Section 194K of Income Tax Act

In the budget for 2020, Nirmala Sitharaman recommended the addition of Section 194K to the Finance Act. This clause lets any resident individual deduct the amount paid on mutual fund units up to a specific limit. 

What is the 194K of the Income Tax Act?

Dividend Distribution Tax (DDT) was eliminated as part of Budget 2020, which is effective as of April 1, 2020, or FY 2020–21. The dividends paid on the equity shares and mutual funds that were formerly exempt under Section 10(35) of the Income Tax Act are consequently now subject to slab rates of taxation.

In the shareholder's hands, it is taxable. TDS would be required because the income would be taxable in the shareholder's hands. In order to deduct TDS on Mutual Fund, the Finance Minister created a new Section 194K TDS.

The payer of mutual fund dividends is required to deduct TDS pursuant to Section 194K. If a resident shareholder receives more than INR 5,000 in dividends within a fiscal year, a deduction of 10% on the total amount of dividends is only applicable. Beginning on April 1, 2020, or beginning with FY 2020–21, Section 194K will be in effect.

Types of Income from Mutual Funds Investments

1) Capital Gain

Capital gains would be taxed in the hands of the taxpayer under the income tax law of the government. If the long-term capital gains from equity-oriented mutual funds are more than a lakh for a year, then the profits would be taxed at the rate of 10%.

Likely, any short-term capital gains that are made through STT-eligible equity-oriented mutual funds would be taxed at a 15% rate. 

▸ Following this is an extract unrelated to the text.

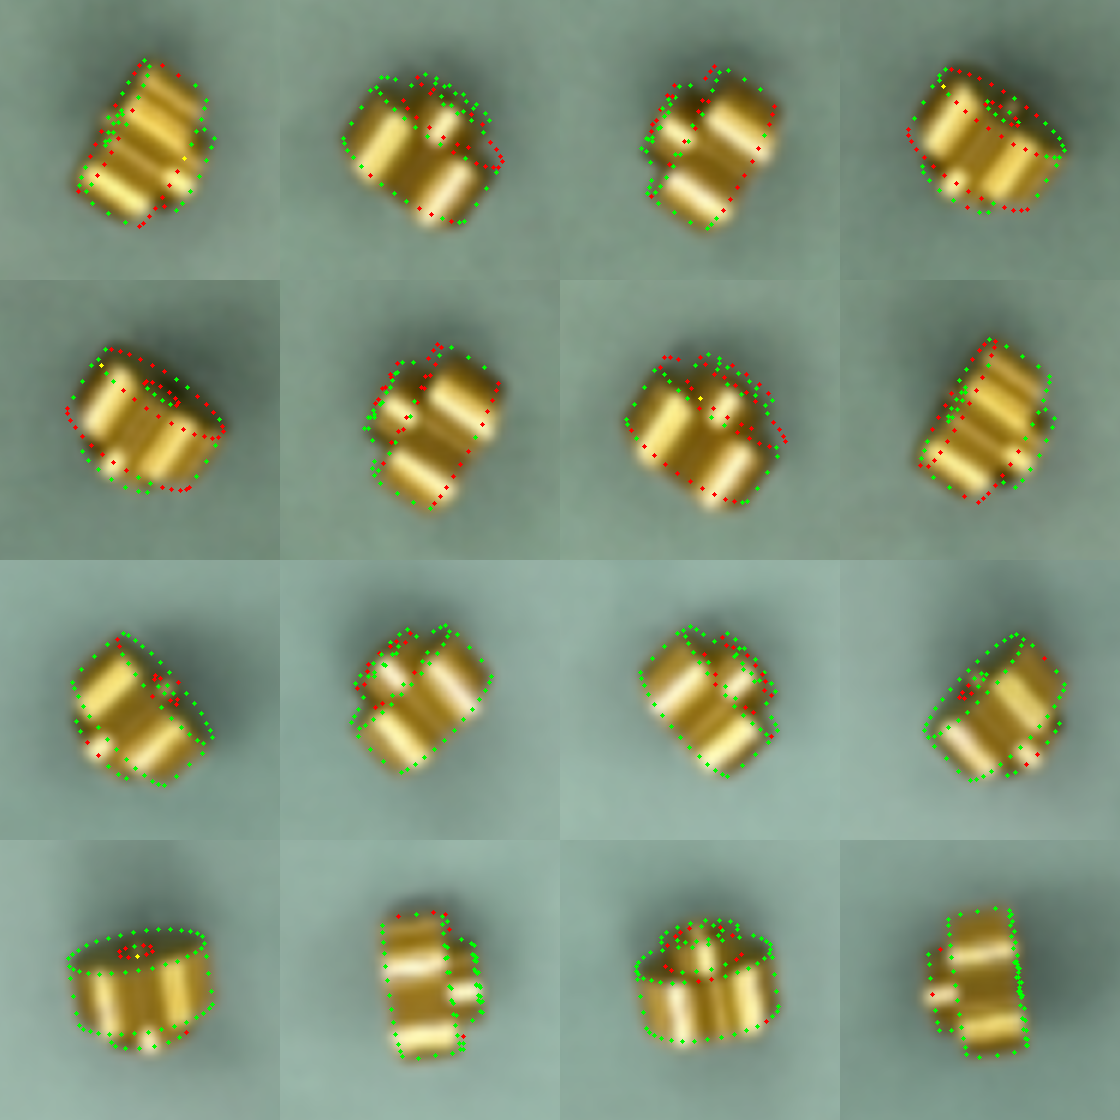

However, under Section 194K, a mutual fund is not needed to deduct the TDS on capital gains from the holder's redemptions.

2) Dividend

The existing income tax law does impose a tax on the dividends paid on behalf of the investor by the fund houses or AMCs. Based on the budget for 2020 - DDT is no more valid. Dividend income would be taxable to the receiver. The new TDS Section of the Finance Act compels mutual funds to withhold the TDS while issuing dividends to the unit holders in excess of Rs. 5,000.

Who is Eligible for Section 194K

Anyone who has the responsibility of paying a resident any income that concerns the following could deduct TDS while crediting such income to the payee's account or making the payments by the mode:

  1. a) Mutual fund units
  2. b) Specific or any particular company's units.
  3. c) Administrator units from a specified undertaking.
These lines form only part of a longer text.